Это описание Кеннана относится к 1885 году, когда он посетил Нерчинск, но с тех пор дом Бутина изменился мало. Только из жилого он превратился в музей.

Старик-сторож долго водил меня по дому. Когда я назвал ему свою фамилию, он обрадовался мне, как родному, – фамилию Зензиновых хорошо знали и помнили в Нерчинске. Я с удивлением увидел здесь даже улицу, которая называлась Зензиновской… Он водил меня из одной залы в другую, показал и знаменитое венецианское зеркало, о котором писал Кеннан, – теперь оно уже потускнело. По словам Кеннана, Бутин купил это зеркало на Всемирной выставке в Париже, в 1878 году, и оттуда с величайшими трудностями перевез в далекий Нерчинск, в свой дом.

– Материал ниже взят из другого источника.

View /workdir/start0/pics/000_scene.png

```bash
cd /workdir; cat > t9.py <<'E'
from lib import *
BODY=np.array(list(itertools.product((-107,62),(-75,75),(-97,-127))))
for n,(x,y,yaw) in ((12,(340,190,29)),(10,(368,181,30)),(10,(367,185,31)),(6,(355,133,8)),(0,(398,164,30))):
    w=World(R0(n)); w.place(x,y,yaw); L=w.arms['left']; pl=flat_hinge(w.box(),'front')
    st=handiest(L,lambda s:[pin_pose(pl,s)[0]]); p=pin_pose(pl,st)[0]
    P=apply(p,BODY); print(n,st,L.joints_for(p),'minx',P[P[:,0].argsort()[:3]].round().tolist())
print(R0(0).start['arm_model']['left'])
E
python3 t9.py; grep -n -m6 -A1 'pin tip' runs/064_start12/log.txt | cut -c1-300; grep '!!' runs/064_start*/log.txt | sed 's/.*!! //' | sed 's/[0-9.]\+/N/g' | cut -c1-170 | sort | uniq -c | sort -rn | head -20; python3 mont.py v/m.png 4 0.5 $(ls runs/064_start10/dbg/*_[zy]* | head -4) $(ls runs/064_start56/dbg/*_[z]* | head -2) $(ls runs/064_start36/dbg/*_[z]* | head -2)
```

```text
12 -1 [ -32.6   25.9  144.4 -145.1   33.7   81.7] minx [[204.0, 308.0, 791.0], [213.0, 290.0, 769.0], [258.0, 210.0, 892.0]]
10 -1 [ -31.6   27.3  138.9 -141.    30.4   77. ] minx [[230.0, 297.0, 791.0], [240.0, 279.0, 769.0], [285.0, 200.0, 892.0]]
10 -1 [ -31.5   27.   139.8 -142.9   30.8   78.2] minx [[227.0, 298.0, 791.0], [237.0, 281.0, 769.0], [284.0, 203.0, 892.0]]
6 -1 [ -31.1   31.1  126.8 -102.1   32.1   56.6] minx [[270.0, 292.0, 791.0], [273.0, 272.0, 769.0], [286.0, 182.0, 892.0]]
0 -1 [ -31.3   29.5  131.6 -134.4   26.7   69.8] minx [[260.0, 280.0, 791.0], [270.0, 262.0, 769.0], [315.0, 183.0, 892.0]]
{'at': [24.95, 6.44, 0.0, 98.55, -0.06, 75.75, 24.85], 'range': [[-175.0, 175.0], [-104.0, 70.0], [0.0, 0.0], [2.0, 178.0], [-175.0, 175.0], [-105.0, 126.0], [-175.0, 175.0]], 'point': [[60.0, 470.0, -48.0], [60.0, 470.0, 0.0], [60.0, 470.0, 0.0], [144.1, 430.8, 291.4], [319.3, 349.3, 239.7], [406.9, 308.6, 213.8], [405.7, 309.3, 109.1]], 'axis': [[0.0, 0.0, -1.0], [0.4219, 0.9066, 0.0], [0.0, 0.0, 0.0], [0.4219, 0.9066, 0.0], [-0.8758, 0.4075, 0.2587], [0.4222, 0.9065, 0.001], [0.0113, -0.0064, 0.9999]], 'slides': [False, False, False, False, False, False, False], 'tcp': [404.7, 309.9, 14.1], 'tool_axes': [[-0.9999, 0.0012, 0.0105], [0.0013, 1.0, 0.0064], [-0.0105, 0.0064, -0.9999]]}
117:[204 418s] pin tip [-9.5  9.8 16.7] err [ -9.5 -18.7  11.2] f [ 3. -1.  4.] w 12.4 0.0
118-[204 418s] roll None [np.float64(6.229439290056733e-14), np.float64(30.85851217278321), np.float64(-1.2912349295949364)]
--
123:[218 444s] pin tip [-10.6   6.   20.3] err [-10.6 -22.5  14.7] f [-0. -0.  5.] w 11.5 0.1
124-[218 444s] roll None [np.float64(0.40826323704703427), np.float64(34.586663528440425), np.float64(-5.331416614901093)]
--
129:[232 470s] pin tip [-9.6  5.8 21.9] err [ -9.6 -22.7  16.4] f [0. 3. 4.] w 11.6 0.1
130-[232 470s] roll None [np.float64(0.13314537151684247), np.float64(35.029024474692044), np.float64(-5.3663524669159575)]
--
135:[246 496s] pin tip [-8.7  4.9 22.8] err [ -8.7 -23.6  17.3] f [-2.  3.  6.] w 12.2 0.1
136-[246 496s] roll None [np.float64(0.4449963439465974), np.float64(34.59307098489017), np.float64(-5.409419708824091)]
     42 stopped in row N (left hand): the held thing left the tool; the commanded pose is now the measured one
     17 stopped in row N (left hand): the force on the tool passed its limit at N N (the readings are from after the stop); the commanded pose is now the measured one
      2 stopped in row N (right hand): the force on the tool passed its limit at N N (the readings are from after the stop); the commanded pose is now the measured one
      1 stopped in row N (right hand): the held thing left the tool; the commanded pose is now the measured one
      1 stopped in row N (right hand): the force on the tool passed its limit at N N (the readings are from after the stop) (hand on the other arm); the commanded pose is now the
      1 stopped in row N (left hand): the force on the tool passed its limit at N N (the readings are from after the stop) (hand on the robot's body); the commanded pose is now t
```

«Это огромное зеркало, – писал Кеннан, – было куплено господином Бутиным на Парижской выставке в 1878 году, – говорили, что это самое большое зеркало на свете. Его везли вокруг света до Николаевска, порта Восточной Сибири, а оттуда доставили по рекам Амуру и Шилке на барже, специально для этого построенной. Теперь оно находится в бальном зале дома господина Бутина – ни размерами, ни своим великолепием оно не нарушает общей картины».

Из дома Бутина я пошел на кладбище и там нашел могилу своего деда, на которой было написано его имя: «Михаил Андреевич Зензинов. Скончался в 1873 году». Там же я нашел могилы нескольких декабристов…

Вероятно, и те из них, что теперь покоились под крестами на нерчинском кладбище, бывали в доме Бутина. Все кладбище теперь густо заросло дикой малиной и шиповником, на нем давно уже никого больше не хоронили. Я просидел на нем, перед могилами деда и декабристов, больше часа, взволнованный думами о прошлом…

В 1872 или 1873 году тот же Бутин отправил моего отца в Америку для покупки парохода. Почему его выбор остановился на моем отце, которому тогда было всего лишь 22 или 23 года, я не знаю. Вероятно, он просто хотел молодому человеку «дать шанс», как говорят в Америке.

Может быть, это был и отголосок американских навыков, которые он успел приобрести, много раз побывав в Америке и много по ней путешествуя. Кеннан, встретивший его в 1885 году в Иркутске и там с ним познакомившийся, характеризует его как человека, «который по своим идеям и симпатиям был наполовину американцем». Именно такое впечатление производил он и на меня своим обликом и всем тем, что пришлось о нем слышать. Он отправил моего отца, юного годами и опытом, всю свою жизнь прожившего в сибирской глуши, не знающего ни слова на другом языке (впрочем, отец говорил, что он мог объясниться по-бурятски, но вряд ли это могло ему пригодиться в Соединенных Штатах!), как бросают мальчика в реку, чтобы он научился плавать собственными силами. И отец, по-видимому, справился со своей задачей, потому что я хорошо помню нарисованный масляными красками пароход, на котором отец из Америки, через Амур и Шилку, вернулся в Нерчинск. Представляю себе это победоносное возвращение!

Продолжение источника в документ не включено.